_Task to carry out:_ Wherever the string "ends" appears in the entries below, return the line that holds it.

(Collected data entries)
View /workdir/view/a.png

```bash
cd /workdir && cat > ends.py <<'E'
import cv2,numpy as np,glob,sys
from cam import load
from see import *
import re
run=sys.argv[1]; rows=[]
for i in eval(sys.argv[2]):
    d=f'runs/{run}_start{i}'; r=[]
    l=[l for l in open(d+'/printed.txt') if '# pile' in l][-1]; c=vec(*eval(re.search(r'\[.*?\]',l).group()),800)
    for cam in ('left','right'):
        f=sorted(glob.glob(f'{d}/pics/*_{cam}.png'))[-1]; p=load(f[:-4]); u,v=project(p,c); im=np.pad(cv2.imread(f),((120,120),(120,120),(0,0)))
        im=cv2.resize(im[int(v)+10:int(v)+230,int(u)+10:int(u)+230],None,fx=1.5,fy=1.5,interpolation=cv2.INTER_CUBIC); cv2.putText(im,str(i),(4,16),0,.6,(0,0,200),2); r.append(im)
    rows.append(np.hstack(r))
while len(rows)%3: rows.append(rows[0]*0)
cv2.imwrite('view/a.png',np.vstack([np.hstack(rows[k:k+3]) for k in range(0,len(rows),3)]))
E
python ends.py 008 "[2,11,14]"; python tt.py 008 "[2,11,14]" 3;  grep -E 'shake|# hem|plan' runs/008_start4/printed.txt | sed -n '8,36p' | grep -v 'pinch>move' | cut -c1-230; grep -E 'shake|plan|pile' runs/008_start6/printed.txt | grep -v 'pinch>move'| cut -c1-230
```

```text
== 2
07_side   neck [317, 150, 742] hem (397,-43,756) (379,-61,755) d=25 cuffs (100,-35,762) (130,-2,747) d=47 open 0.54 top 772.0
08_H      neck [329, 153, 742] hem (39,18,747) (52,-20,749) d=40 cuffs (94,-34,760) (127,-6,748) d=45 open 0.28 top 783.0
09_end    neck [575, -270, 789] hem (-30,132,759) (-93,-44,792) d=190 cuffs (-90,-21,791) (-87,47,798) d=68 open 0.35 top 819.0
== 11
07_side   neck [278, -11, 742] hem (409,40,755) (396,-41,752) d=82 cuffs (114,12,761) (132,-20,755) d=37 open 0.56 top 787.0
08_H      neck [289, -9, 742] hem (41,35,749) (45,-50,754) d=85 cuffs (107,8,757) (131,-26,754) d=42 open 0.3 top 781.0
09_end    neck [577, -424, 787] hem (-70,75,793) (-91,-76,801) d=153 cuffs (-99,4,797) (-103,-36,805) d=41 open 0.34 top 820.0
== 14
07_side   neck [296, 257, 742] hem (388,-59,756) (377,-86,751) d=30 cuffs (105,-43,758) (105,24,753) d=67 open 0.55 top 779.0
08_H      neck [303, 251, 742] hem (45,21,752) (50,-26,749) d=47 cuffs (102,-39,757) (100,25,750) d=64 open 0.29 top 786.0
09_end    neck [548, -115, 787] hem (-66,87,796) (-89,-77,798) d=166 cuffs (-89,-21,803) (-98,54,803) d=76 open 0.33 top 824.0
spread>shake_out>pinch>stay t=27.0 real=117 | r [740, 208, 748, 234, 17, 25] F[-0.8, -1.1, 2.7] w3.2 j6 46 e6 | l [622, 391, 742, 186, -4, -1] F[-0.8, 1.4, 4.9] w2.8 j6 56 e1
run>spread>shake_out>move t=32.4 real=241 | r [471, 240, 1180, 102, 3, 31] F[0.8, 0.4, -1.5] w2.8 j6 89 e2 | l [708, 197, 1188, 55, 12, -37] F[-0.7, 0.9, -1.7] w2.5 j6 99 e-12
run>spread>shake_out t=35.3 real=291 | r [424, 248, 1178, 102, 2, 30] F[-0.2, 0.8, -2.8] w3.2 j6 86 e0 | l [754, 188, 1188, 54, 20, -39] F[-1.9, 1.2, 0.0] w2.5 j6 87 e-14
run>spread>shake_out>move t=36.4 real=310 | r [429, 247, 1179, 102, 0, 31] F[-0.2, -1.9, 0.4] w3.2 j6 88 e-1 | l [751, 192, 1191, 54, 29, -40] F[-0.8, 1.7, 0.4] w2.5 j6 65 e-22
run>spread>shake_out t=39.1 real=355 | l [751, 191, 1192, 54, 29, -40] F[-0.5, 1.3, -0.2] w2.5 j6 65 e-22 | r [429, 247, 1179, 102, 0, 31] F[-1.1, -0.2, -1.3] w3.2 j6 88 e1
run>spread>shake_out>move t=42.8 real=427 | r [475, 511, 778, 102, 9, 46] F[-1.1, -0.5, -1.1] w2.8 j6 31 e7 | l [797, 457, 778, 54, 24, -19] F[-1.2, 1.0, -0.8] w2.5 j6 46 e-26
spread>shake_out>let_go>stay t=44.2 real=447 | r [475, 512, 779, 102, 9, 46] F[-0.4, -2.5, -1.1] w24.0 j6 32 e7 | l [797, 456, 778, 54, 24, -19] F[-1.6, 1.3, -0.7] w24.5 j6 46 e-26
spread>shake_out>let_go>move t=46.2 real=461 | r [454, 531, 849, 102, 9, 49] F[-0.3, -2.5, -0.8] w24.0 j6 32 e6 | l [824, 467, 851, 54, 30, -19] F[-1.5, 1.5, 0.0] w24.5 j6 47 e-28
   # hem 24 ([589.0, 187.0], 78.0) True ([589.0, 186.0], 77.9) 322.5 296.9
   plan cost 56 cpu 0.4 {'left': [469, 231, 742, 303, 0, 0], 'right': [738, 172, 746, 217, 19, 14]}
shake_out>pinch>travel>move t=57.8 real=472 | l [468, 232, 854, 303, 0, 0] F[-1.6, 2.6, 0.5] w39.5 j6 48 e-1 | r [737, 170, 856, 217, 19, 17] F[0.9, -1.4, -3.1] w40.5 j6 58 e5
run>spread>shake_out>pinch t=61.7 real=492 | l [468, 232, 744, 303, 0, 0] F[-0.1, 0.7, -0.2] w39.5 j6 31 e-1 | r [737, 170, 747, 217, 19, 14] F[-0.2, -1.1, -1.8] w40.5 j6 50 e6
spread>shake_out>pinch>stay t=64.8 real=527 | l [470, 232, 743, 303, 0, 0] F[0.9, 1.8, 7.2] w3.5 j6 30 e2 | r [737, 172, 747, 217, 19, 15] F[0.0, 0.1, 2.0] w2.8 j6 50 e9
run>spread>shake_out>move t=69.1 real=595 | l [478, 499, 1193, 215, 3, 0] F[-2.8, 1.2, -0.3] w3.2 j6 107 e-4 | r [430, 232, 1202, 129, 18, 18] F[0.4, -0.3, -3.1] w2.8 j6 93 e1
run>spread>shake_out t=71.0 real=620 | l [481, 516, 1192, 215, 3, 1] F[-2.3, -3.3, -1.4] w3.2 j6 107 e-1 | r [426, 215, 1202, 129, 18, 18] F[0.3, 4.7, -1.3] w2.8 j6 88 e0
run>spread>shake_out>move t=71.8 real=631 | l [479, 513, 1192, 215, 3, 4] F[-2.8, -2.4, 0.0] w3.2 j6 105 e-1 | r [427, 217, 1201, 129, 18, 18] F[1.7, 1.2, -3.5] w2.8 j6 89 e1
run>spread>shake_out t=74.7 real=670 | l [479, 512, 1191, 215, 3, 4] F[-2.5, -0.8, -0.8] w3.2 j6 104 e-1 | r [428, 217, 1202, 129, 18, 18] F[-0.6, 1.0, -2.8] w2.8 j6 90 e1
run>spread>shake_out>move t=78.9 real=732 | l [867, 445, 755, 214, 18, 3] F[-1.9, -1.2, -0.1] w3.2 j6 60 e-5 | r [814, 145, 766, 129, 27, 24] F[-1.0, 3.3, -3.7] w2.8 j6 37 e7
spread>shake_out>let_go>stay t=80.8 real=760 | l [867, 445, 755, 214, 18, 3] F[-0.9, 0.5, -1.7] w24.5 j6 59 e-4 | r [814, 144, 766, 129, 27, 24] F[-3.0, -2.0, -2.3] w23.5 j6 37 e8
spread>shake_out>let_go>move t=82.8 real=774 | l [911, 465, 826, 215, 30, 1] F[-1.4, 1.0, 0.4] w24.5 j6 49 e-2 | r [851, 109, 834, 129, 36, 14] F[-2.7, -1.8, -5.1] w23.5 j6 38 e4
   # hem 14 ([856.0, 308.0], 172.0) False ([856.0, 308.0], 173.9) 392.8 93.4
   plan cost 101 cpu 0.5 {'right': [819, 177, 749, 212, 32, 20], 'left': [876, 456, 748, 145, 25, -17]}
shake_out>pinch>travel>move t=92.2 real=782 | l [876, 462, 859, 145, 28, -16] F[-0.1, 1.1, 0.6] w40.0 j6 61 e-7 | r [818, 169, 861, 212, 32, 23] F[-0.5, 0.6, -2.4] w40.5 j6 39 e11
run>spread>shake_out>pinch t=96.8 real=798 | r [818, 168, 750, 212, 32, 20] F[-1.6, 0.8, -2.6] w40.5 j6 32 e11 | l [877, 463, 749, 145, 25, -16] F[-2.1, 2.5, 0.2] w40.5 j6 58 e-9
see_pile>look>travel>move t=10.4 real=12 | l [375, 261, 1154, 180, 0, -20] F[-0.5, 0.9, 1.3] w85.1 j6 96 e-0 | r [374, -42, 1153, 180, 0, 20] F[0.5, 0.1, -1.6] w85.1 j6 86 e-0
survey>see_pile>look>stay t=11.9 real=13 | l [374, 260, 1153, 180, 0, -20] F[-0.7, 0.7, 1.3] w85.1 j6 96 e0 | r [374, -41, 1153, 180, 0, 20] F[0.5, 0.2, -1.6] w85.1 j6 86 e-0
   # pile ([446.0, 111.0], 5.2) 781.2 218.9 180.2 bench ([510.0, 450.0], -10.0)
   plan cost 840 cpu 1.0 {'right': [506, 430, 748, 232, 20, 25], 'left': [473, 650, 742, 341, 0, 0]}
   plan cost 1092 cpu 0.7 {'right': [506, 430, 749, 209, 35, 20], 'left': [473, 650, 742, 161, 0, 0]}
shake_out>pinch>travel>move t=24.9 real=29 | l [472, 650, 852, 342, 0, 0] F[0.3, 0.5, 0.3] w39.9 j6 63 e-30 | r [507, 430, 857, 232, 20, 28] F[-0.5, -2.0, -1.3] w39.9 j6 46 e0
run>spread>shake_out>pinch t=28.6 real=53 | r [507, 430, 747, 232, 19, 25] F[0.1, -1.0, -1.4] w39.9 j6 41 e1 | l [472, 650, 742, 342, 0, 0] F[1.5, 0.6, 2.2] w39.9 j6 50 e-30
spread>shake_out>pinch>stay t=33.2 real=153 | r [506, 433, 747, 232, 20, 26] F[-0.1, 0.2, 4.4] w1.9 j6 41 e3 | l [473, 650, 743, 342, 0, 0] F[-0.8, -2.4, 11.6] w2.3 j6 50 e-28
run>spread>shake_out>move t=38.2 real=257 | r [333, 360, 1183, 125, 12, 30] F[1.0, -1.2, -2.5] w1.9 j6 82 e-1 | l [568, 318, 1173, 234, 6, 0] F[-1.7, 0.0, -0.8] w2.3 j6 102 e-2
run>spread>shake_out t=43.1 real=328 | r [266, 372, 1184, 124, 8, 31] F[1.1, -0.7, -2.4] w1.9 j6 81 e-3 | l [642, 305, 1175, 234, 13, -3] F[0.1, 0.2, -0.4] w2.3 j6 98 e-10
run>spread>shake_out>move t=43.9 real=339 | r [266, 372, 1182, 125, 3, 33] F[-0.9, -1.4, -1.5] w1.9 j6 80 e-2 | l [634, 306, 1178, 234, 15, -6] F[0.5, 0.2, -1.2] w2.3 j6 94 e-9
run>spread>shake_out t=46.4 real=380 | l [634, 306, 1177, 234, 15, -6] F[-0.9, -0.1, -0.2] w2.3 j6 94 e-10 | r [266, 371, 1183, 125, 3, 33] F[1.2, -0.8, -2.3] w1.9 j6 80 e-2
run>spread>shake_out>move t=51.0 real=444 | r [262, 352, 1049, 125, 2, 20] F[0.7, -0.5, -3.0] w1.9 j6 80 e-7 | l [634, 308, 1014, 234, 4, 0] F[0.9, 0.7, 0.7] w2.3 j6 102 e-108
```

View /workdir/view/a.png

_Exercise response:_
cd /workdir && cat > ends.py <<'E'
python ends.py 008 "[2,11,14]"; python tt.py 008 "[2,11,14]" 3;  grep -E 'shake|# hem|plan' runs/008_start4/printed.txt | sed -n '8,36p' | grep -v 'pinch>move' | cut -c1-230; grep -E 'shake|plan|pile' runs/008_start6/printed.txt | grep -v 'pinch>move'| cut -c1-230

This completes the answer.